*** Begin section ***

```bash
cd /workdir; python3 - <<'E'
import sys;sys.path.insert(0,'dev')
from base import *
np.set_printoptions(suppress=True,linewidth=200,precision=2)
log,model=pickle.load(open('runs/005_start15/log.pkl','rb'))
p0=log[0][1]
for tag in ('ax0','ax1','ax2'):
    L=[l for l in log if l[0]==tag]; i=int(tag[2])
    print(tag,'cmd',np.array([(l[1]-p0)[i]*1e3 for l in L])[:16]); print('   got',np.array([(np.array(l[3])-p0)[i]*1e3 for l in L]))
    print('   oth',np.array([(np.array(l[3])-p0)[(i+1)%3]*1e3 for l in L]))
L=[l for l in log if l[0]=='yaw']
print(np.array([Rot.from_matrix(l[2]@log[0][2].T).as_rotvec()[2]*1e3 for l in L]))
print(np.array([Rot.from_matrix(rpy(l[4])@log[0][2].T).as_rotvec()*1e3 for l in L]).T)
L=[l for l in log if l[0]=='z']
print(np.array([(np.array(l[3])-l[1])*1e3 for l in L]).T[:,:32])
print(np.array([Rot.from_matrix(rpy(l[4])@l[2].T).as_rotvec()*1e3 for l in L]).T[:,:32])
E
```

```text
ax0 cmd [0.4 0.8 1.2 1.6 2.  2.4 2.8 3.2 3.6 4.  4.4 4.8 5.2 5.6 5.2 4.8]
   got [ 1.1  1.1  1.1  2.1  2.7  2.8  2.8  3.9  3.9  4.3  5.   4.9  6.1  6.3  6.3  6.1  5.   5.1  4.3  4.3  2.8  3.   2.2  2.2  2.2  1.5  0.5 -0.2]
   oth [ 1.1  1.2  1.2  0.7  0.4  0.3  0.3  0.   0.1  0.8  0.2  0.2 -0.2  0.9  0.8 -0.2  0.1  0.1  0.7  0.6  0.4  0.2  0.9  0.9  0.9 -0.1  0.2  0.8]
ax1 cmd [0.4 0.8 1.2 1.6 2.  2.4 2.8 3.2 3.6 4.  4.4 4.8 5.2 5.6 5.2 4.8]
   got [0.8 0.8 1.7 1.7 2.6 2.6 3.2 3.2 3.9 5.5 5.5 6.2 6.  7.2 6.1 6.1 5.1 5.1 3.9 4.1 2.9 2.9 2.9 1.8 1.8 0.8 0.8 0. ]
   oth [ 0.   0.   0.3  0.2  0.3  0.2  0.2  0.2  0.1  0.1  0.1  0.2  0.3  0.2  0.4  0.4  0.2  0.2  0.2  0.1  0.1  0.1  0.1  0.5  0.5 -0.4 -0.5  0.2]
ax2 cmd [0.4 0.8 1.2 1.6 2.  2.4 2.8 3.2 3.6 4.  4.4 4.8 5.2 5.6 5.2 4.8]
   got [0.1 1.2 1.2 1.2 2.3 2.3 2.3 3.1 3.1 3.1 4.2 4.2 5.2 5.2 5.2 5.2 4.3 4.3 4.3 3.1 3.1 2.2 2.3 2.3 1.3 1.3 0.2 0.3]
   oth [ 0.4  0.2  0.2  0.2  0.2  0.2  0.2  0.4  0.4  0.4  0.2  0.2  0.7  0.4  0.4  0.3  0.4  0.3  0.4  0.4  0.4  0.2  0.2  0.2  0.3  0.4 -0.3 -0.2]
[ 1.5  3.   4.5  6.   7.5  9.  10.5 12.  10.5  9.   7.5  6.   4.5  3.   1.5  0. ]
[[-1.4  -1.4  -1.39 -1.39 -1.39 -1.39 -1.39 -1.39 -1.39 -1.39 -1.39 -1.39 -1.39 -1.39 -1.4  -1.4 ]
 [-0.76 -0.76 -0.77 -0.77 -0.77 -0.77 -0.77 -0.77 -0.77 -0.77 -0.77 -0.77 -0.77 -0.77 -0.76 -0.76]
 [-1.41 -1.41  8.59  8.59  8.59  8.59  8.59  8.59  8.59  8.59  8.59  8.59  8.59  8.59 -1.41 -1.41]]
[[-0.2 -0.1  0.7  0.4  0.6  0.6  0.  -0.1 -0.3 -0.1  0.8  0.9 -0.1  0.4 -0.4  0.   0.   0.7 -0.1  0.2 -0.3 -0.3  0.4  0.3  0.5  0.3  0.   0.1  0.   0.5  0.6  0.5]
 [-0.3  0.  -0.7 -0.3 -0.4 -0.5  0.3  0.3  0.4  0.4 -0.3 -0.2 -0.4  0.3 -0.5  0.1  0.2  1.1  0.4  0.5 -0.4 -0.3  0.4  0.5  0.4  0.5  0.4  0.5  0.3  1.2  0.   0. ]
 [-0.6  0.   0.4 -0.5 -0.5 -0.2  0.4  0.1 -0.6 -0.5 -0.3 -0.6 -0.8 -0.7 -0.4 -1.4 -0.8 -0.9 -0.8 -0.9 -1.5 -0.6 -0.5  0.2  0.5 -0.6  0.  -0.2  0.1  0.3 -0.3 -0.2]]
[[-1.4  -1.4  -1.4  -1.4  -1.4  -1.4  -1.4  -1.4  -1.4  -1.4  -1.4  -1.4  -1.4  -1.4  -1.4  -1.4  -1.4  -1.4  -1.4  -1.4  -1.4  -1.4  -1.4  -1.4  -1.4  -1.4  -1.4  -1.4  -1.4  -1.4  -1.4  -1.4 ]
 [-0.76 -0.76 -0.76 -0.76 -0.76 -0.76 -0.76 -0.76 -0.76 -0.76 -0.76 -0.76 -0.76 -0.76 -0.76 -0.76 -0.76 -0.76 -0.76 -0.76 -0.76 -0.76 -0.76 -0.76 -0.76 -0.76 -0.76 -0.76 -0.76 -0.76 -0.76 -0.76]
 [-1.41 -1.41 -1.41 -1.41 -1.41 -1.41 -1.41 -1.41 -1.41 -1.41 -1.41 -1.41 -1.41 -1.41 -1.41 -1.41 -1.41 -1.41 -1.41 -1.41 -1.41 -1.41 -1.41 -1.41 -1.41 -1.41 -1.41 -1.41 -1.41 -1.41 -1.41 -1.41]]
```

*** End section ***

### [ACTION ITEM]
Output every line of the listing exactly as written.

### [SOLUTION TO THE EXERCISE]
```bash
cd /workdir; python3 - <<'E'
import sys;sys.path.insert(0,'dev')
from base import *
np.set_printoptions(suppress=True,linewidth=200,precision=2)
log,model=pickle.load(open('runs/005_start15/log.pkl','rb'))
p0=log[0][1]
for tag in ('ax0','ax1','ax2'):
    L=[l for l in log if l[0]==tag]; i=int(tag[2])
    print(tag,'cmd',np.array([(l[1]-p0)[i]*1e3 for l in L])[:16]); print('   got',np.array([(np.array(l[3])-p0)[i]*1e3 for l in L]))
    print('   oth',np.array([(np.array(l[3])-p0)[(i+1)%3]*1e3 for l in L]))
L=[l for l in log if l[0]=='yaw']
print(np.array([Rot.from_matrix(l[2]@log[0][2].T).as_rotvec()[2]*1e3 for l in L]))
print(np.array([Rot.from_matrix(rpy(l[4])@log[0][2].T).as_rotvec()*1e3 for l in L]).T)
L=[l for l in log if l[0]=='z']
print(np.array([(np.array(l[3])-l[1])*1e3 for l in L]).T[:,:32])
print(np.array([Rot.from_matrix(rpy(l[4])@l[2].T).as_rotvec()*1e3 for l in L]).T[:,:32])
E
```

```text
ax0 cmd [0.4 0.8 1.2 1.6 2.  2.4 2.8 3.2 3.6 4.  4.4 4.8 5.2 5.6 5.2 4.8]
   got [ 1.1  1.1  1.1  2.1  2.7  2.8  2.8  3.9  3.9  4.3  5.   4.9  6.1  6.3  6.3  6.1  5.   5.1  4.3  4.3  2.8  3.   2.2  2.2  2.2  1.5  0.5 -0.2]
   oth [ 1.1  1.2  1.2  0.7  0.4  0.3  0.3  0.   0.1  0.8  0.2  0.2 -0.2  0.9  0.8 -0.2  0.1  0.1  0.7  0.6  0.4  0.2  0.9  0.9  0.9 -0.1  0.2  0.8]
ax1 cmd [0.4 0.8 1.2 1.6 2.  2.4 2.8 3.2 3.6 4.  4.4 4.8 5.2 5.6 5.2 4.8]
   got [0.8 0.8 1.7 1.7 2.6 2.6 3.2 3.2 3.9 5.5 5.5 6.2 6.  7.2 6.1 6.1 5.1 5.1 3.9 4.1 2.9 2.9 2.9 1.8 1.8 0.8 0.8 0. ]
   oth [ 0.   0.   0.3  0.2  0.3  0.2  0.2  0.2  0.1  0.1  0.1  0.2  0.3  0.2  0.4  0.4  0.2  0.2  0.2  0.1  0.1  0.1  0.1  0.5  0.5 -0.4 -0.5  0.2]
ax2 cmd [0.4 0.8 1.2 1.6 2.  2.4 2.8 3.2 3.6 4.  4.4 4.8 5.2 5.6 5.2 4.8]
   got [0.1 1.2 1.2 1.2 2.3 2.3 2.3 3.1 3.1 3.1 4.2 4.2 5.2 5.2 5.2 5.2 4.3 4.3 4.3 3.1 3.1 2.2 2.3 2.3 1.3 1.3 0.2 0.3]
   oth [ 0.4  0.2  0.2  0.2  0.2  0.2  0.2  0.4  0.4  0.4  0.2  0.2  0.7  0.4  0.4  0.3  0.4  0.3  0.4  0.4  0.4  0.2  0.2  0.2  0.3  0.4 -0.3 -0.2]
[ 1.5  3.   4.5  6.   7.5  9.  10.5 12.  10.5  9.   7.5  6.   4.5  3.   1.5  0. ]
[[-1.4  -1.4  -1.39 -1.39 -1.39 -1.39 -1.39 -1.39 -1.39 -1.39 -1.39 -1.39 -1.39 -1.39 -1.4  -1.4 ]
 [-0.76 -0.76 -0.77 -0.77 -0.77 -0.77 -0.77 -0.77 -0.77 -0.77 -0.77 -0.77 -0.77 -0.77 -0.76 -0.76]
 [-1.41 -1.41  8.59  8.59  8.59  8.59  8.59  8.59  8.59  8.59  8.59  8.59  8.59  8.59 -1.41 -1.41]]
[[-0.2 -0.1  0.7  0.4  0.6  0.6  0.  -0.1 -0.3 -0.1  0.8  0.9 -0.1  0.4 -0.4  0.   0.   0.7 -0.1  0.2 -0.3 -0.3  0.4  0.3  0.5  0.3  0.   0.1  0.   0.5  0.6  0.5]
 [-0.3  0.  -0.7 -0.3 -0.4 -0.5  0.3  0.3  0.4  0.4 -0.3 -0.2 -0.4  0.3 -0.5  0.1  0.2  1.1  0.4  0.5 -0.4 -0.3  0.4  0.5  0.4  0.5  0.4  0.5  0.3  1.2  0.   0. ]
 [-0.6  0.   0.4 -0.5 -0.5 -0.2  0.4  0.1 -0.6 -0.5 -0.3 -0.6 -0.8 -0.7 -0.4 -1.4 -0.8 -0.9 -0.8 -0.9 -1.5 -0.6 -0.5  0.2  0.5 -0.6  0.  -0.2  0.1  0.3 -0.3 -0.2]]
[[-1.4  -1.4  -1.4  -1.4  -1.4  -1.4  -1.4  -1.4  -1.4  -1.4  -1.4  -1.4  -1.4  -1.4  -1.4  -1.4  -1.4  -1.4  -1.4  -1.4  -1.4  -1.4  -1.4  -1.4  -1.4  -1.4  -1.4  -1.4  -1.4  -1.4  -1.4  -1.4 ]
 [-0.76 -0.76 -0.76 -0.76 -0.76 -0.76 -0.76 -0.76 -0.76 -0.76 -0.76 -0.76 -0.76 -0.76 -0.76 -0.76 -0.76 -0.76 -0.76 -0.76 -0.76 -0.76 -0.76 -0.76 -0.76 -0.76 -0.76 -0.76 -0.76 -0.76 -0.76 -0.76]
 [-1.41 -1.41 -1.41 -1.41 -1.41 -1.41 -1.41 -1.41 -1.41 -1.41 -1.41 -1.41 -1.41 -1.41 -1.41 -1.41 -1.41 -1.41 -1.41 -1.41 -1.41 -1.41 -1.41 -1.41 -1.41 -1.41 -1.41 -1.41 -1.41 -1.41 -1.41 -1.41]]
```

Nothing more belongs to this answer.